Dancing, the church, and post-colonialism

A black & white photograph of Countess Markievicz surrounded by a group of 15+ men and women on the night she was released from prison in May 1919. Everyone in the photograph is well-dressed in darkly-coloured suits and dresses, most also wearing hats. Markievicz is holding a bouquet of flowers and takes up the centre of the frame.

The gaining of independence in Ireland left the country free but wounded. With its newly gained freedom from the oppressive colonialism of the British Empire, the nation was in need of a powerful new sense of identity in order to undo the cultural erasure that the nation was subjected to over the course of nearly 800 years.

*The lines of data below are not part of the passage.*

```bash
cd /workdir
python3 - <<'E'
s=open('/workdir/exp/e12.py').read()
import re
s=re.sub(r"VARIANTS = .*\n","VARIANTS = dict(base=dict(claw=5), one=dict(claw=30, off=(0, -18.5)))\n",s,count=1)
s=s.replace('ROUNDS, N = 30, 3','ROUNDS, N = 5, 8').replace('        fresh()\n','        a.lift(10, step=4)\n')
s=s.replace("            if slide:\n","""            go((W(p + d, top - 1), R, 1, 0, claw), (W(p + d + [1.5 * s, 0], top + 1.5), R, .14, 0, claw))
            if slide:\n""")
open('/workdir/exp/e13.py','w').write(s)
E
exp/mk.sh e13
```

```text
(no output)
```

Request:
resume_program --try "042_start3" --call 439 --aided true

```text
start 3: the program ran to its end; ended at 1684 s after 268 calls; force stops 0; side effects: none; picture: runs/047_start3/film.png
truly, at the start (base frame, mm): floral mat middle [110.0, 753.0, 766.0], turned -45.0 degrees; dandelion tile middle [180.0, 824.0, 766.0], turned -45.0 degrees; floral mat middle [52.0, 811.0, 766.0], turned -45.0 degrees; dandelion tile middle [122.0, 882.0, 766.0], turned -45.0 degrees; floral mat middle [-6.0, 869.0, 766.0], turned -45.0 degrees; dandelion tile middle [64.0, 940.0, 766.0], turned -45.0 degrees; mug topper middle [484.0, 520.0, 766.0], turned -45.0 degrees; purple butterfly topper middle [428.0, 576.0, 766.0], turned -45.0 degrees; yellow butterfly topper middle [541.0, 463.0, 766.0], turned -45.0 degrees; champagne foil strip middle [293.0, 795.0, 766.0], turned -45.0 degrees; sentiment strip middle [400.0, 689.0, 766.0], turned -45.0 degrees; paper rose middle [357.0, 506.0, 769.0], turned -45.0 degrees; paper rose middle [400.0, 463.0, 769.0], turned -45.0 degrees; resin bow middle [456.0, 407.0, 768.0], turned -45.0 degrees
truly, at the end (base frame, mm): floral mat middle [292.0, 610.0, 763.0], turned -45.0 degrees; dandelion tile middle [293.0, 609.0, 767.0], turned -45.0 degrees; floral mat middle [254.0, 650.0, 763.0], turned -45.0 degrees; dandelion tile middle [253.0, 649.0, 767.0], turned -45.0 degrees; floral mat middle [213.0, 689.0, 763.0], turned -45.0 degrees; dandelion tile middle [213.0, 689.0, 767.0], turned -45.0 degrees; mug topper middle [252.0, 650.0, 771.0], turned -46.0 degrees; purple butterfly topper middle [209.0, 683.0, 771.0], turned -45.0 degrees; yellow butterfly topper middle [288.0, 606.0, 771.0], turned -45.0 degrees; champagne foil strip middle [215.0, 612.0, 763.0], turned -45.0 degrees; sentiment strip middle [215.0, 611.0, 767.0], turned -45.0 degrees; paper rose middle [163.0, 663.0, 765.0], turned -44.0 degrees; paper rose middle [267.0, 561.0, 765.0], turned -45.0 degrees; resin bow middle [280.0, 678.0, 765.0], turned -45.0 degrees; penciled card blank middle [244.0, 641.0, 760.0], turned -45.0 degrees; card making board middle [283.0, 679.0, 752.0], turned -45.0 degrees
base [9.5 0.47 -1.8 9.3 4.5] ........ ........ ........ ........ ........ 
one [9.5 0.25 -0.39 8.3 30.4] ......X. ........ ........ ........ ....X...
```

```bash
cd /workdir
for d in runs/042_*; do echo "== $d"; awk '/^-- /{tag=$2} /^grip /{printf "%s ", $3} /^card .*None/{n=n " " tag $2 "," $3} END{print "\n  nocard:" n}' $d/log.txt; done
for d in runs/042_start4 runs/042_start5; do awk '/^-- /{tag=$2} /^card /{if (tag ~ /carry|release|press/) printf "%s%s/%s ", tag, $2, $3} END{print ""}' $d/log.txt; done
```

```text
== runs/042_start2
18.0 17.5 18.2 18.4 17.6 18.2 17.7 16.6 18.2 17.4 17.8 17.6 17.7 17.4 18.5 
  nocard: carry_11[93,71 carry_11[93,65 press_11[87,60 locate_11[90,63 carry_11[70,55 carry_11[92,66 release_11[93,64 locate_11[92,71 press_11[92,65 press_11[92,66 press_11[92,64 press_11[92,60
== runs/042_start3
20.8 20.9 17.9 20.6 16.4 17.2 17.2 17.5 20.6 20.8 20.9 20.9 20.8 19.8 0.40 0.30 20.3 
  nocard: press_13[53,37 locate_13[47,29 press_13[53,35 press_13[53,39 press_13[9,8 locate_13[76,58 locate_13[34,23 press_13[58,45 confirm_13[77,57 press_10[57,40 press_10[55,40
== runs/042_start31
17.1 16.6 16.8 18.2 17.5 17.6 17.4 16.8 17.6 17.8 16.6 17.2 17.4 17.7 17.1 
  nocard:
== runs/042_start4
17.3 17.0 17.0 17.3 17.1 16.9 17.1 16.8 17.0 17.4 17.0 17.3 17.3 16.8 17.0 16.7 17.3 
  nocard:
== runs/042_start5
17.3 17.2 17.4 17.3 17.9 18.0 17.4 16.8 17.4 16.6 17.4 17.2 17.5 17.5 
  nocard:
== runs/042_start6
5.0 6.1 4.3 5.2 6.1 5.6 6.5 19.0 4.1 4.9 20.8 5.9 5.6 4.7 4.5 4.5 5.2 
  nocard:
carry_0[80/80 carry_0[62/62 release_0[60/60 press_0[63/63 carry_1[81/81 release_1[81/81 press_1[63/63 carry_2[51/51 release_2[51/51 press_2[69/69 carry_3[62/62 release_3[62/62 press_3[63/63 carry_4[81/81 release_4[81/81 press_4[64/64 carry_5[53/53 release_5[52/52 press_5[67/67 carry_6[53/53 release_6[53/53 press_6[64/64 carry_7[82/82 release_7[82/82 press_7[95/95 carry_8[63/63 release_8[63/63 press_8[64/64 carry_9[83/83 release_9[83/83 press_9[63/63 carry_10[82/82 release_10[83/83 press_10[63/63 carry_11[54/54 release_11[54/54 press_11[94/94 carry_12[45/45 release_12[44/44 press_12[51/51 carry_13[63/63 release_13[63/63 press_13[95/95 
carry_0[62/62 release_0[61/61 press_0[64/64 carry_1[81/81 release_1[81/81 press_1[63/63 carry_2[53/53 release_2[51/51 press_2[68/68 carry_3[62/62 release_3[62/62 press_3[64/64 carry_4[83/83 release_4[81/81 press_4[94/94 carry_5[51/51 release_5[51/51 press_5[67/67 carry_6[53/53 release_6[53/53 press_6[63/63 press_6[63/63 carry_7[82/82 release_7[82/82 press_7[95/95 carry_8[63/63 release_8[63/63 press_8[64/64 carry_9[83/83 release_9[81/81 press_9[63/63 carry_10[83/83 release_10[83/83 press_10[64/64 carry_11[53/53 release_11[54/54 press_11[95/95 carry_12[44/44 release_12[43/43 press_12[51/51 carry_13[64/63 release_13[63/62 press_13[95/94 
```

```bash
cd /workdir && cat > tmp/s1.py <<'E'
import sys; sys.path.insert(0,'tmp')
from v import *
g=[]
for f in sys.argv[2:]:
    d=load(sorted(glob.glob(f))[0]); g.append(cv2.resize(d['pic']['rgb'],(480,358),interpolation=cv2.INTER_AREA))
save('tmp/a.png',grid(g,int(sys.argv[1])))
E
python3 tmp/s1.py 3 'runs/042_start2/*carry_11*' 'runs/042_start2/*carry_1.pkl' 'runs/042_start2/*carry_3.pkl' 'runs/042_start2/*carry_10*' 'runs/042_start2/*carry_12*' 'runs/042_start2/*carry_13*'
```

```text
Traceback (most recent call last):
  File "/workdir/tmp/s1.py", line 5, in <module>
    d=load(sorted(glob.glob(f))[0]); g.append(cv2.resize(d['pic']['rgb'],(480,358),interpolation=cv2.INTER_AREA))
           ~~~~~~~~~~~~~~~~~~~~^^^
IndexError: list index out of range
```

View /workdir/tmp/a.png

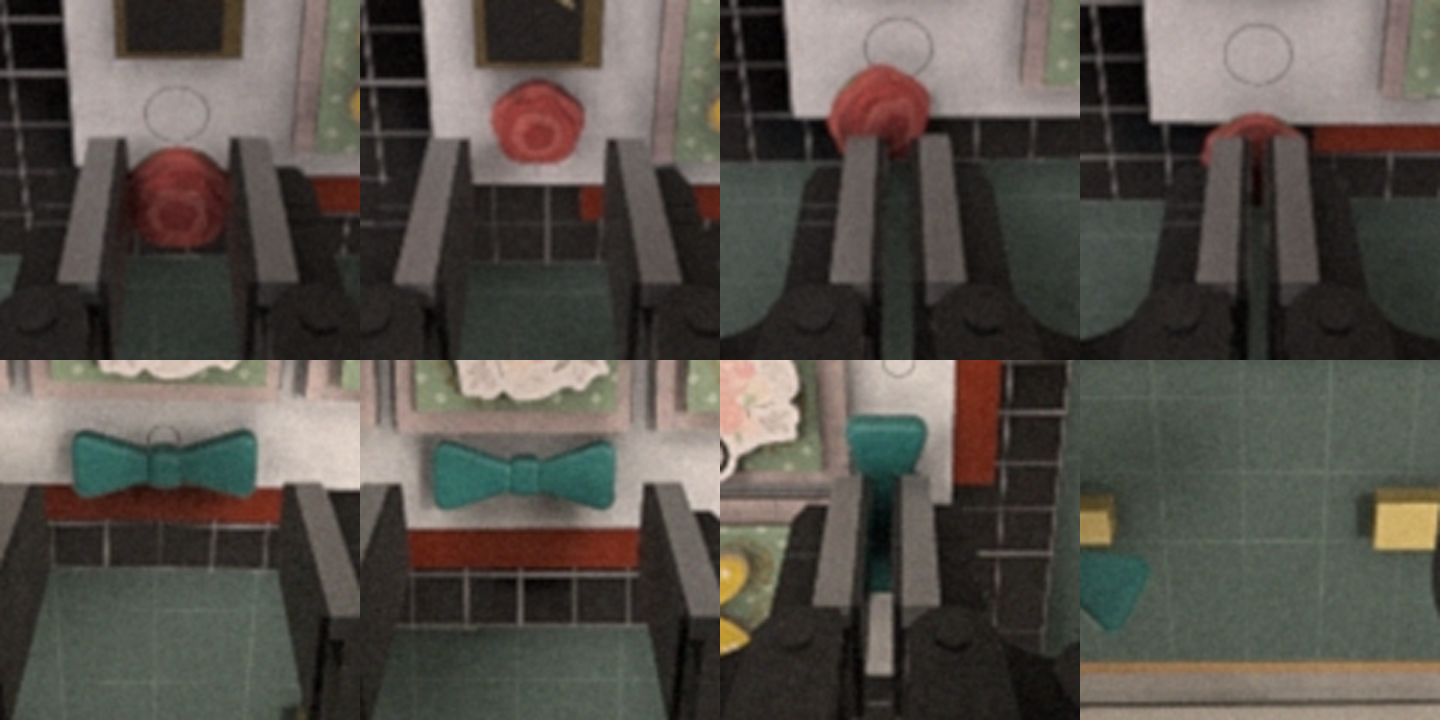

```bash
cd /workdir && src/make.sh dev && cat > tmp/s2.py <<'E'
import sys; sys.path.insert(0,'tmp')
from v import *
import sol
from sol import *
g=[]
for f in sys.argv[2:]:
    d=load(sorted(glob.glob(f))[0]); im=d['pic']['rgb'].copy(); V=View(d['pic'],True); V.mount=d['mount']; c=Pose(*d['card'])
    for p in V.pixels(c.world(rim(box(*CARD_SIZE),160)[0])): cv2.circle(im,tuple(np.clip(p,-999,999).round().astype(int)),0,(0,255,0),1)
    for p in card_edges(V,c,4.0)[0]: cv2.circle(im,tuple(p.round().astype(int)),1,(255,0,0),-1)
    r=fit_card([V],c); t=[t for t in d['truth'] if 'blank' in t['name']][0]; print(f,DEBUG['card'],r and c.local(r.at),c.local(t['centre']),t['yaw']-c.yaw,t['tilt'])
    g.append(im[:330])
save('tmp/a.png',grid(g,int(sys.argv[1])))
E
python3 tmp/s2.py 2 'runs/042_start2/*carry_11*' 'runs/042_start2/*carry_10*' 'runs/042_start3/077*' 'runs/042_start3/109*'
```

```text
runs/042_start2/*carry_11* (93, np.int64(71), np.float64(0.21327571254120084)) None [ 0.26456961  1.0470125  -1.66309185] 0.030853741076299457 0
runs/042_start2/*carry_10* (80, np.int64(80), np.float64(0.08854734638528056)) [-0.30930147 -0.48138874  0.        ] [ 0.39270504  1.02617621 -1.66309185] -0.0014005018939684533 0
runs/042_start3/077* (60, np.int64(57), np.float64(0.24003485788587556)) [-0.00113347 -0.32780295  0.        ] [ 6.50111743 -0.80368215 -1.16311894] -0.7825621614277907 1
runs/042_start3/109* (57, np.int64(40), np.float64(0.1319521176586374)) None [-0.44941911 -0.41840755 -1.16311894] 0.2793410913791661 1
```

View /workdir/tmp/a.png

Img descr: Countess Markievicz surrounded by other Irish political figures the the day she was released form prion in 1919. Source.

The unfortunate overlapping of newly-gained independence with the stronghold the Catholic Church had on the country, meant that the construction of the ‘new Irish identity’ was intrinsically linked with the values and beliefs systems of the Church. This link is notable in much of the legislature of the new Irish constitution (Bunracht na hÉireann, 1937), and one of the many industries that was affected was that of the nightlife industry. Nolan notes that “The (sic) influence of Catholicism was not felt in many areas of administration under the new régime, but in specific areas, such as education and public morality (i.e. divorce, censorship, public dancing, and sexual matters), the influence was marked” (128). In 1935, the Public Dance Halls Act was brought into legislation. The act dictated that “No (sic) place whether licensed or not licensed for the sale of intoxicating liquor, shall be used for public dancing unless a public dancing license granted under this act is in force in respect of such place” (10.–(1)). This prohibited many spaces from operating, unless they conformed to the draconian regulations set by the church and state.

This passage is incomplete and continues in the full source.